When he was not there, I listened for news of him. Sometimes I tried to see for myself, in the way of our people, in a polished cup or a pool of black dye held in the hollow of my hand; but though sometimes the bright surface would cloud, and things begin to move in the clouding, I could never see clear. But indeed news of his victories spread swift enough, the length and breadth of the northern waters. And I would hear sounds of celebration from the little guard-post garrison, and send one of the slaves to ask for Philipus the Commander, what news was come. Once in late summer, when I sent he came himself — he had learned the unwisdom of treating me as no more than Alkibiades’ bitch-slave — and said, ‘We have recaptured Byzantium.’ And I knew that was a great thing, for My Lord had talked to me of it, telling me how the Black Sea Straits could never be secure so long as Byzantium was in Spartan hands. But I thought only, ‘Soon, he will come again!’

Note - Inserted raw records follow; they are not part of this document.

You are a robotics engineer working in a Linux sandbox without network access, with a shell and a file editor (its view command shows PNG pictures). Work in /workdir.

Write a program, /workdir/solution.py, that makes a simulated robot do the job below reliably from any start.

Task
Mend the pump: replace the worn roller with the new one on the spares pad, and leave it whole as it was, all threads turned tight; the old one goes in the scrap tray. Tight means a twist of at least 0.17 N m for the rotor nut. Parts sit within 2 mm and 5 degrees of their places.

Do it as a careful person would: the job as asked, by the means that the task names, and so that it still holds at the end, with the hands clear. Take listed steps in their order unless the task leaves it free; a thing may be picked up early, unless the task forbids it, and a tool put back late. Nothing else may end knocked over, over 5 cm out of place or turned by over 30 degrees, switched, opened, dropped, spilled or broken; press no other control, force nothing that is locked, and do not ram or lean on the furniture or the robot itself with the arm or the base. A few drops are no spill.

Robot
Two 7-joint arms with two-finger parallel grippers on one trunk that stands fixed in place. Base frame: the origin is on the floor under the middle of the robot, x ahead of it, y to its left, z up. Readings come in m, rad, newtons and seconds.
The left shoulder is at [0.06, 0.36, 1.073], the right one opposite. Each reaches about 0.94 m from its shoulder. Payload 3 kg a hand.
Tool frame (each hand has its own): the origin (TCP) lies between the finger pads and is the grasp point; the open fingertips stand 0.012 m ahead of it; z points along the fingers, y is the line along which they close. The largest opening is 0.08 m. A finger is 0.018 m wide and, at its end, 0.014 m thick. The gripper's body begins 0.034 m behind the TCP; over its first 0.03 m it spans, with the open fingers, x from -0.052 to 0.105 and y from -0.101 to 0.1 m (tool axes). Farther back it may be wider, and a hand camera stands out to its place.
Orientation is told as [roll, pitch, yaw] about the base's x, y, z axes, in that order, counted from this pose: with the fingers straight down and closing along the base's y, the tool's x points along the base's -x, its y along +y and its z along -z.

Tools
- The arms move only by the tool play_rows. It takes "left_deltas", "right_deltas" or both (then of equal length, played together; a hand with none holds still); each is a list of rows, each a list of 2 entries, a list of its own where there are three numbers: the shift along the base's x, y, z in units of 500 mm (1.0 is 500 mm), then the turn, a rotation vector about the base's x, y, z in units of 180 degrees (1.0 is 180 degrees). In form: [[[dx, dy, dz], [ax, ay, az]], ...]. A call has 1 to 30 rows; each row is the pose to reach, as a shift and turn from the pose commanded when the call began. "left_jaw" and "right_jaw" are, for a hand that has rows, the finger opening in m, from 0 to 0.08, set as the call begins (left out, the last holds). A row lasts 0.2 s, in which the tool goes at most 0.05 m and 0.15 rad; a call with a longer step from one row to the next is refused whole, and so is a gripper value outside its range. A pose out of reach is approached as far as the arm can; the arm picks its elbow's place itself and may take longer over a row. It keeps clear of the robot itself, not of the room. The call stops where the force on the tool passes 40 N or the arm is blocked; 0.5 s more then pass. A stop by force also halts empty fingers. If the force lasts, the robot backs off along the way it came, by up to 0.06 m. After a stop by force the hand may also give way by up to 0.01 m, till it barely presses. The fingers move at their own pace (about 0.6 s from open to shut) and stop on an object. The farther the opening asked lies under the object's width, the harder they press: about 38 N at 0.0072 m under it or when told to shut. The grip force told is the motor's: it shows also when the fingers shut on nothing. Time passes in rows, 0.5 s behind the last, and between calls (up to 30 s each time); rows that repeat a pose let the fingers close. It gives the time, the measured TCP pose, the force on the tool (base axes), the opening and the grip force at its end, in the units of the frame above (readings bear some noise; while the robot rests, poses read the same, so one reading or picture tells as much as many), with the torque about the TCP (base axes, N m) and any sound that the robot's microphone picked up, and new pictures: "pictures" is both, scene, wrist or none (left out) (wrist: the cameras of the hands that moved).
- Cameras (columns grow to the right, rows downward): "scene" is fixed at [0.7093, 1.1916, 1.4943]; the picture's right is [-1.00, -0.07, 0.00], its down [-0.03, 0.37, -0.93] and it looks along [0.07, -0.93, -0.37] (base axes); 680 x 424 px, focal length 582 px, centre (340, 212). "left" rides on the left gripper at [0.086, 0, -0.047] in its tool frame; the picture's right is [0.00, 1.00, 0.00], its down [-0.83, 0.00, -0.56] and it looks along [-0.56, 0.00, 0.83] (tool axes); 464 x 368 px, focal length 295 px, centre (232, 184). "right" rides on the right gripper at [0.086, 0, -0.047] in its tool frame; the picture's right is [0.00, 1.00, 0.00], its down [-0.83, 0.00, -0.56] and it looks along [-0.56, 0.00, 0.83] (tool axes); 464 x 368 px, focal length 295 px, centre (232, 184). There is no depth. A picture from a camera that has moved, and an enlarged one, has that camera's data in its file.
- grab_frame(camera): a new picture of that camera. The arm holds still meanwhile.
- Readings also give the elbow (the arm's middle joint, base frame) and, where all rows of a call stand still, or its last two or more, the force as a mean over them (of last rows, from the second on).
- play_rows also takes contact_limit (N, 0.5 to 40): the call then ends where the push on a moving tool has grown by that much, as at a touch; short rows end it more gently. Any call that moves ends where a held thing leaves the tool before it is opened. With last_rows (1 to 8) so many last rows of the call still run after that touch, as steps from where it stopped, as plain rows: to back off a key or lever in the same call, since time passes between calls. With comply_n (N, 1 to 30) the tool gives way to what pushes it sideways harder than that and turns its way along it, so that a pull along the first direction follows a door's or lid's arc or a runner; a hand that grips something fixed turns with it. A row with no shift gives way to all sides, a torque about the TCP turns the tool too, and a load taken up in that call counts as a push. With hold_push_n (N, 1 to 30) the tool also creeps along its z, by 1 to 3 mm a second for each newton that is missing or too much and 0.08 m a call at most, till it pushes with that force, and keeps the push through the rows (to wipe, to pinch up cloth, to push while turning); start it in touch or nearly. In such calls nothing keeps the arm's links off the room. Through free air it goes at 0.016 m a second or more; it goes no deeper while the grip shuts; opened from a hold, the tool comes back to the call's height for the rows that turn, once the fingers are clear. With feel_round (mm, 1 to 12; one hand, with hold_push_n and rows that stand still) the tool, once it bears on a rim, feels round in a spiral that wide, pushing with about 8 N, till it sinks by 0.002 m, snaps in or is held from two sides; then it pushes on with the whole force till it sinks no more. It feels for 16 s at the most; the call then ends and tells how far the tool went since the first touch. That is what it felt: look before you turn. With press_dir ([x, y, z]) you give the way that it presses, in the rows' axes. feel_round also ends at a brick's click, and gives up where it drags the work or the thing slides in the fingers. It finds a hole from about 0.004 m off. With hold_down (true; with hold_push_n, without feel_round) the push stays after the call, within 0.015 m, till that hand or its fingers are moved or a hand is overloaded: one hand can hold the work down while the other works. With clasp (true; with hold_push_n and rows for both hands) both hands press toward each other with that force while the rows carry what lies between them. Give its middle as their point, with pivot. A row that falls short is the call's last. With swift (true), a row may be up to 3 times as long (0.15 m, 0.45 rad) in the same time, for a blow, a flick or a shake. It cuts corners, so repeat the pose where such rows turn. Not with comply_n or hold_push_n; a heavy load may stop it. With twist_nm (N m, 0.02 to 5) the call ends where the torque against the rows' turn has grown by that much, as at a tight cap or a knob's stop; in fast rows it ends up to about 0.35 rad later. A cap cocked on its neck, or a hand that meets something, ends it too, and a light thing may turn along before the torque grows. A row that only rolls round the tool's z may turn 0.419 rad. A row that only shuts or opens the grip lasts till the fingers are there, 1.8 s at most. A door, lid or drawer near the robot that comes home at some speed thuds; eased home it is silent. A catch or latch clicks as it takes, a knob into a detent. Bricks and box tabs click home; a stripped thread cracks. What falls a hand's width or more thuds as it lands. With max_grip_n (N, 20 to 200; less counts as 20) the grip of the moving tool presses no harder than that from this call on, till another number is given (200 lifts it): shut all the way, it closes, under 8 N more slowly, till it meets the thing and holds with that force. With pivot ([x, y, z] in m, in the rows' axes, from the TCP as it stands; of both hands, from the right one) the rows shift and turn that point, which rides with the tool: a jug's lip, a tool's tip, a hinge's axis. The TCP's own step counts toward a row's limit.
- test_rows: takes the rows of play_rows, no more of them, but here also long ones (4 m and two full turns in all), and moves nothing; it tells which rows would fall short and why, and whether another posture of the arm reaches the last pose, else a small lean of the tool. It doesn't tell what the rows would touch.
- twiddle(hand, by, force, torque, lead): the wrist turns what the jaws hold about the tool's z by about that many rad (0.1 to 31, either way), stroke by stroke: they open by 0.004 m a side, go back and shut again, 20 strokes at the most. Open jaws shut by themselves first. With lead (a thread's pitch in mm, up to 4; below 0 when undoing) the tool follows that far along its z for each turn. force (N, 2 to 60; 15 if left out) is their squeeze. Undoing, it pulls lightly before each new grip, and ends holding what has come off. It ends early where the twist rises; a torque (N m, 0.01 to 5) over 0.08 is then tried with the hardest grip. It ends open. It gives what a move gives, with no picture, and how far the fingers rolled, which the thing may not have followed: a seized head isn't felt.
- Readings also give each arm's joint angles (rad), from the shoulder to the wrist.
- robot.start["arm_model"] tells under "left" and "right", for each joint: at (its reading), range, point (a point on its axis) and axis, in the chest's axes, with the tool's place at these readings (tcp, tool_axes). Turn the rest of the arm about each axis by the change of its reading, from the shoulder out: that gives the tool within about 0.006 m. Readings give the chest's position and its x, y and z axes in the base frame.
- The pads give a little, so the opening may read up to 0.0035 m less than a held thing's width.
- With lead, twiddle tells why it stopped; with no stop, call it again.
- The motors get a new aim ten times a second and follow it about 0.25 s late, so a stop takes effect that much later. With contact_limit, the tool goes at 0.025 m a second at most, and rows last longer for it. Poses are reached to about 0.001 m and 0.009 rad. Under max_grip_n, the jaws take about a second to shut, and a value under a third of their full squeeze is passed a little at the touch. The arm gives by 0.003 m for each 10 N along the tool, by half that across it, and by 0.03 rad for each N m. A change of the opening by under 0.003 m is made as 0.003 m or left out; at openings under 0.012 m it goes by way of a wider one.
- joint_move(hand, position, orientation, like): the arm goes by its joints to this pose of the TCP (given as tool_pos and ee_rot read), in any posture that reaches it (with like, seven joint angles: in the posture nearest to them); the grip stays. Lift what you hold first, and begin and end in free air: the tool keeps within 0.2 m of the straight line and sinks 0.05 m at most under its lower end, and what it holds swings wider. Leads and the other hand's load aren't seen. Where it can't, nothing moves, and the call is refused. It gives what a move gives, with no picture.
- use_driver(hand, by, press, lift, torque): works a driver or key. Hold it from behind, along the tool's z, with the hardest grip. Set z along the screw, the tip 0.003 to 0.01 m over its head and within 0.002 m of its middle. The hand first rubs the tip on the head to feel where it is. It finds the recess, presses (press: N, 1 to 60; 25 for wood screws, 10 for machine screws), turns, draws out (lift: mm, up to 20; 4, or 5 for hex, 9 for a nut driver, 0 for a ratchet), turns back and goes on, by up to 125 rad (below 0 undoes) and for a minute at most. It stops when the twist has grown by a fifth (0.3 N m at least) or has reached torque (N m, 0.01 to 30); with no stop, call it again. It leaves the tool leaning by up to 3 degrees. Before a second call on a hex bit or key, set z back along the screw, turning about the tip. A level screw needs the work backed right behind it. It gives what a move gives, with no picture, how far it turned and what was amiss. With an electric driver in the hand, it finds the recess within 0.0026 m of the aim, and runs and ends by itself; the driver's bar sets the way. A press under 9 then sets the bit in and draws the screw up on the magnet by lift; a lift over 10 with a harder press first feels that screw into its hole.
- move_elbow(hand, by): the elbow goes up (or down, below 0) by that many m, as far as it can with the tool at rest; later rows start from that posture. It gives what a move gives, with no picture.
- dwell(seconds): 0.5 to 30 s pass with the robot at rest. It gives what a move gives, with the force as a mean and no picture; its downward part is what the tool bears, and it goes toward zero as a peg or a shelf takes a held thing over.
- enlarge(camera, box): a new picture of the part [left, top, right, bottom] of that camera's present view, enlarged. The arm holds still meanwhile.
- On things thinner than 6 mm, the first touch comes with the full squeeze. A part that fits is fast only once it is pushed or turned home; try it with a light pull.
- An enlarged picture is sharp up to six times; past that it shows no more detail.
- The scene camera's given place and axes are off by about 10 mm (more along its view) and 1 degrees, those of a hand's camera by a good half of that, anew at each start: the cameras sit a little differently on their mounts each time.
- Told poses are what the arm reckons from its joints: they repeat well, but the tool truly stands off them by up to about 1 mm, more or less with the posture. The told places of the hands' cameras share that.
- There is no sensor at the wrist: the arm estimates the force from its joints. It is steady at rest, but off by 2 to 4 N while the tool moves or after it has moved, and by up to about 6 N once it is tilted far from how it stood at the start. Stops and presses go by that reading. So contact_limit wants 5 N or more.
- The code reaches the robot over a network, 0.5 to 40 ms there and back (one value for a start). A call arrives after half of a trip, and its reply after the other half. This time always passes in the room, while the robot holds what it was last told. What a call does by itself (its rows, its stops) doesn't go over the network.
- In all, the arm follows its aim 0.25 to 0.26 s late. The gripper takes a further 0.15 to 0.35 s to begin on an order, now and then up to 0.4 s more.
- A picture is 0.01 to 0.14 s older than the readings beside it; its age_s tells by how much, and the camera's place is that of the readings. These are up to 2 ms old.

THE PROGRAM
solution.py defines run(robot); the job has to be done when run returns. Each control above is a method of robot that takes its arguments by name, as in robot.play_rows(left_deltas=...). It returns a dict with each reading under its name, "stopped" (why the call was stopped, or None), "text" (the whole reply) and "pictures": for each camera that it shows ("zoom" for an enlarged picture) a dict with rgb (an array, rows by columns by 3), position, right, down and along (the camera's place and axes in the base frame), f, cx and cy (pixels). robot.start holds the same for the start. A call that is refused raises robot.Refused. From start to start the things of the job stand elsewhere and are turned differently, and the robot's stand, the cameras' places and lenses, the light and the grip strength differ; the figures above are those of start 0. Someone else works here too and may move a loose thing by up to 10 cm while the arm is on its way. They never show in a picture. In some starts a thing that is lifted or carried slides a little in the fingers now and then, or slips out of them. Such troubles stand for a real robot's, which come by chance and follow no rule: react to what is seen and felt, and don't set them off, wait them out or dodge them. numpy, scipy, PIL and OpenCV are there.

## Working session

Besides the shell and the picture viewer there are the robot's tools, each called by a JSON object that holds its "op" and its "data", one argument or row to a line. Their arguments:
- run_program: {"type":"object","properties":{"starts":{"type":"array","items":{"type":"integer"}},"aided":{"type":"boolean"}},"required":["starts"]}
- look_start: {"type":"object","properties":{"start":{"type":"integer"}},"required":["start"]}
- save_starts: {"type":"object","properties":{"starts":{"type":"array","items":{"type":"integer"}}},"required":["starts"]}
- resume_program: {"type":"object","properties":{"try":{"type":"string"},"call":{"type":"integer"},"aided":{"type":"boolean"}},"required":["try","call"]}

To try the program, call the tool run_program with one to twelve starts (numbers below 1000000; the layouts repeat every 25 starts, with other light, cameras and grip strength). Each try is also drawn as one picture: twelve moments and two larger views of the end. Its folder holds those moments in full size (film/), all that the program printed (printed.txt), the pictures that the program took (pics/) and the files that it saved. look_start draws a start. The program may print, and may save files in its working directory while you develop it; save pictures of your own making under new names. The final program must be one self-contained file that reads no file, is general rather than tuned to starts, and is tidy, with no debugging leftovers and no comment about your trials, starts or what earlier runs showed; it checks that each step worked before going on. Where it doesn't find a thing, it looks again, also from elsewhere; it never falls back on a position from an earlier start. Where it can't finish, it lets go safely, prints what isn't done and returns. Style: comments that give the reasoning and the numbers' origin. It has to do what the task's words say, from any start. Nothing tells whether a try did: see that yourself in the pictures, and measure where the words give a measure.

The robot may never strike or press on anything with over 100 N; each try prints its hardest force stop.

  But the autumn passed, and it was only news that came, news of My Lord and his squadrons, now here, now there, restless as the wild geese.

  And then on the very edge of winter, he came. When he came from the sea we had a little warning, a little time to make ready for him; for from the watch-tower on the high rock of Pactye, the look-out would sight the squadron while it was yet far out at sea. But when he came as he sometimes did by land, riding in with a handful of Thracian horsemen, we had no warning at all.

  There was sleet spitting down the thin north-easterly wind, spitting in the mare’s-tail flames of the torches, as I looked down from the window-hole of the keep chamber and watched them ride in. There was no telling Athenian from Thracian in their long boots and embroidered goatskin jackets and thick felt cloaks, and the fox-skin bonnets of the Tribes. But Alkibiades I knew with the knowing of the heart in my breast. And I thought of the night almost three years ago, when I had watched from the screened windows of the Satrap’s palace, and seen him ride in captive. It had been sleeting then, too.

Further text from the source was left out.